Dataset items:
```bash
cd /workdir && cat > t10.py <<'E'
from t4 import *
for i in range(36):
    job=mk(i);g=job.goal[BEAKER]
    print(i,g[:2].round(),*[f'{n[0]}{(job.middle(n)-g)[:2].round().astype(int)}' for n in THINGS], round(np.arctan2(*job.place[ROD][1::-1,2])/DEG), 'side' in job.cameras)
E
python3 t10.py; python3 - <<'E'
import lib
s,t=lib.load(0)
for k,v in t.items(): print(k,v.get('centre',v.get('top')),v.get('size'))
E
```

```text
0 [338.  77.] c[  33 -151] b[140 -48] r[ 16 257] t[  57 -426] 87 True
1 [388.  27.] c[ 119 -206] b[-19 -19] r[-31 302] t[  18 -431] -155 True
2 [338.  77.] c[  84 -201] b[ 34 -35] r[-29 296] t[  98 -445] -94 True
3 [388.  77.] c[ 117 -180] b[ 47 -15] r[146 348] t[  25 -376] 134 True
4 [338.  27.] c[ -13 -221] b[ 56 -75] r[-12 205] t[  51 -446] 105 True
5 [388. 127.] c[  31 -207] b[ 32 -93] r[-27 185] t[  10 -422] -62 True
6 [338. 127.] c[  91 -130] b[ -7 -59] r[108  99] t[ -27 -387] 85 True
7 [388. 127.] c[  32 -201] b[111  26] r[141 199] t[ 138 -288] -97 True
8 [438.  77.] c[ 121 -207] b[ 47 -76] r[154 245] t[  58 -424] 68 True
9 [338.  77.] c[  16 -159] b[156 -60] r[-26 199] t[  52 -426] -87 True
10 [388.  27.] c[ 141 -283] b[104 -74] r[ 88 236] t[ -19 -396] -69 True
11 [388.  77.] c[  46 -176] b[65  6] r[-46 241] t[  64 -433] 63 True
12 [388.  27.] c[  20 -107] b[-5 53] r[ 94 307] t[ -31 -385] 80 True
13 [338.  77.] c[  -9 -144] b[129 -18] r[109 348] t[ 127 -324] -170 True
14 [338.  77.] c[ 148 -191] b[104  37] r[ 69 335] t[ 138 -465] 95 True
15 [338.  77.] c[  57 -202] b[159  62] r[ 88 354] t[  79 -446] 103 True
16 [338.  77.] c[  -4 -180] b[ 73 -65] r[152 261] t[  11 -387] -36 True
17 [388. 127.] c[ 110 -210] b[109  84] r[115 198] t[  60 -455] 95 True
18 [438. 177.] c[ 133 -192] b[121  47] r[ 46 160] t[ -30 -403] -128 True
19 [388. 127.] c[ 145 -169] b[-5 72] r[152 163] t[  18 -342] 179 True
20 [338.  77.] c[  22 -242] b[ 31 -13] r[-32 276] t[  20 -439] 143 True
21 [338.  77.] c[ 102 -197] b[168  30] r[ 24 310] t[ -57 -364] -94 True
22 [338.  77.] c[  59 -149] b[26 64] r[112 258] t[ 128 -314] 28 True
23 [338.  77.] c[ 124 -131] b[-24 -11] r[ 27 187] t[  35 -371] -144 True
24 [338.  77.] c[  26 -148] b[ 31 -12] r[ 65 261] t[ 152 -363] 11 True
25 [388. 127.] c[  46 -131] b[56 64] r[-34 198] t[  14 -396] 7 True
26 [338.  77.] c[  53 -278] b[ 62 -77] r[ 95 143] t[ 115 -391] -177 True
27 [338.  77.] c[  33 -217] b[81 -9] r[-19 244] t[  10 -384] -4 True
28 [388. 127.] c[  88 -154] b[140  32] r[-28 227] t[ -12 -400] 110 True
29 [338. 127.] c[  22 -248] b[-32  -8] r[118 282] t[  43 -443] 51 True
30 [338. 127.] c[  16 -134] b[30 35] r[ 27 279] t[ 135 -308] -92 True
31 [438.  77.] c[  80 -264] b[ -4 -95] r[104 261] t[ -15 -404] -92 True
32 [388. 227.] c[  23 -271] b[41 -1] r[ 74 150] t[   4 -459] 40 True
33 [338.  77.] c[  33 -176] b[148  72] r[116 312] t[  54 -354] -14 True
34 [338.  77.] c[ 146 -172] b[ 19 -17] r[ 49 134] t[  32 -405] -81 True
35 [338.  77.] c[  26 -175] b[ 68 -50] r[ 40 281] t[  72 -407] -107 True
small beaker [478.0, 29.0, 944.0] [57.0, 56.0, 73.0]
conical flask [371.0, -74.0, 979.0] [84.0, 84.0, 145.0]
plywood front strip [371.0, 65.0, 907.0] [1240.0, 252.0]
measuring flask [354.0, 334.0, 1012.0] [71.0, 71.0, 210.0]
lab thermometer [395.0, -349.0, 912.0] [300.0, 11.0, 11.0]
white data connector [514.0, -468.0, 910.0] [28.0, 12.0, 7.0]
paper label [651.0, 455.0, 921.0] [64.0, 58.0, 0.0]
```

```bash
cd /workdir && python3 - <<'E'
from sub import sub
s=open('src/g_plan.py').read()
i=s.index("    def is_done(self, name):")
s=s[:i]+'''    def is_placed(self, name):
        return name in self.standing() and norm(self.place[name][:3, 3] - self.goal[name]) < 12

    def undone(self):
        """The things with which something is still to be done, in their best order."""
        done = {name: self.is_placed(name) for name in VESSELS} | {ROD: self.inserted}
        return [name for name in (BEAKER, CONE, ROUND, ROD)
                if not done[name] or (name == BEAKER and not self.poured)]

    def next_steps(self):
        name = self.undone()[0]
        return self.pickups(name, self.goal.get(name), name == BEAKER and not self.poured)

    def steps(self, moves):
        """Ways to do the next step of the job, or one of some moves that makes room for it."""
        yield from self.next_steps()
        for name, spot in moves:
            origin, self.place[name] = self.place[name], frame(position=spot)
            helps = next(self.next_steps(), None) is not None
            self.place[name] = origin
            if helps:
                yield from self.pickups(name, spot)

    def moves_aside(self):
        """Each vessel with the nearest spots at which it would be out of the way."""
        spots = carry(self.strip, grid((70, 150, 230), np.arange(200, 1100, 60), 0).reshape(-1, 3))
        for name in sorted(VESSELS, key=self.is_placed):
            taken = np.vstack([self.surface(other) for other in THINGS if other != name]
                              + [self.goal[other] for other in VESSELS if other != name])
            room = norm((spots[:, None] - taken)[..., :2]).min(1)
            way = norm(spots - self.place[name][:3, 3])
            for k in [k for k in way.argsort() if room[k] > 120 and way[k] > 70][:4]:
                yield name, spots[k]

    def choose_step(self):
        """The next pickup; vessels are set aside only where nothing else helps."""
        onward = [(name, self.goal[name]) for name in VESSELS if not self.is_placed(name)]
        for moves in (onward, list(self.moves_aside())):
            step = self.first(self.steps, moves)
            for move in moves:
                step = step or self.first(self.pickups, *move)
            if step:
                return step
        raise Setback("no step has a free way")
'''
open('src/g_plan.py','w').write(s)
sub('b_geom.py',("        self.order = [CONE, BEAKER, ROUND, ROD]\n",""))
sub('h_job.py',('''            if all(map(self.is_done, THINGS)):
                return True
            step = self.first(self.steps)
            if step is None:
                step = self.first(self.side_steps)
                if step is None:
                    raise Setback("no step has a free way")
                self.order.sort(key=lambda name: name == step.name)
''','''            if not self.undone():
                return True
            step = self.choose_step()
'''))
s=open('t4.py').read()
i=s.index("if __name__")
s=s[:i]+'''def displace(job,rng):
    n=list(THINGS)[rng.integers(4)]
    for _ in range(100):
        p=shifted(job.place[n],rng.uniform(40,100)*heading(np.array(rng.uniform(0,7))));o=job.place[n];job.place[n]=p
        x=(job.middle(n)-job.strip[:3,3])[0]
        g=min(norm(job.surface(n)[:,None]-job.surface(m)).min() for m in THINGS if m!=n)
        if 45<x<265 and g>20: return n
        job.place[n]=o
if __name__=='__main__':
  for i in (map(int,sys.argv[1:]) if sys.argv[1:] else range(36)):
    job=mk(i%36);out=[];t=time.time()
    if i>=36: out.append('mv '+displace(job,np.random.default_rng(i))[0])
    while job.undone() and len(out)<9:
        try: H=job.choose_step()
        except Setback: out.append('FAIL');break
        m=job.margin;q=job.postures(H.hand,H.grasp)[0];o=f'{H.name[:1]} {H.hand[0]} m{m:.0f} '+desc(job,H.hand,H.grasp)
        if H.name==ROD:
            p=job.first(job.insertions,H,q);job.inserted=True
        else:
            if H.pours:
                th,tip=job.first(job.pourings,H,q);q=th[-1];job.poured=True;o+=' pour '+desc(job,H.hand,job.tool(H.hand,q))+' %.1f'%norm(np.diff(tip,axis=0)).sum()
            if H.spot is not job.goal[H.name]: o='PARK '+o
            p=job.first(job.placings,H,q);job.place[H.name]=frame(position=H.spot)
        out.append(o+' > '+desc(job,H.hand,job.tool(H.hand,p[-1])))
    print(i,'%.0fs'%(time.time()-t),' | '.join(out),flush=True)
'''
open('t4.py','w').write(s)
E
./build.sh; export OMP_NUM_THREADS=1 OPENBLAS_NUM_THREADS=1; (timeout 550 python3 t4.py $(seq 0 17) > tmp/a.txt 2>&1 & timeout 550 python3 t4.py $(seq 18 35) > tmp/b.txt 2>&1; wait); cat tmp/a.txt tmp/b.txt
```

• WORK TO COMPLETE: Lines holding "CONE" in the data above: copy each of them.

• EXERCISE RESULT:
        return [name for name in (BEAKER, CONE, ROUND, ROD)
sub('b_geom.py',("        self.order = [CONE, BEAKER, ROUND, ROD]\n",""))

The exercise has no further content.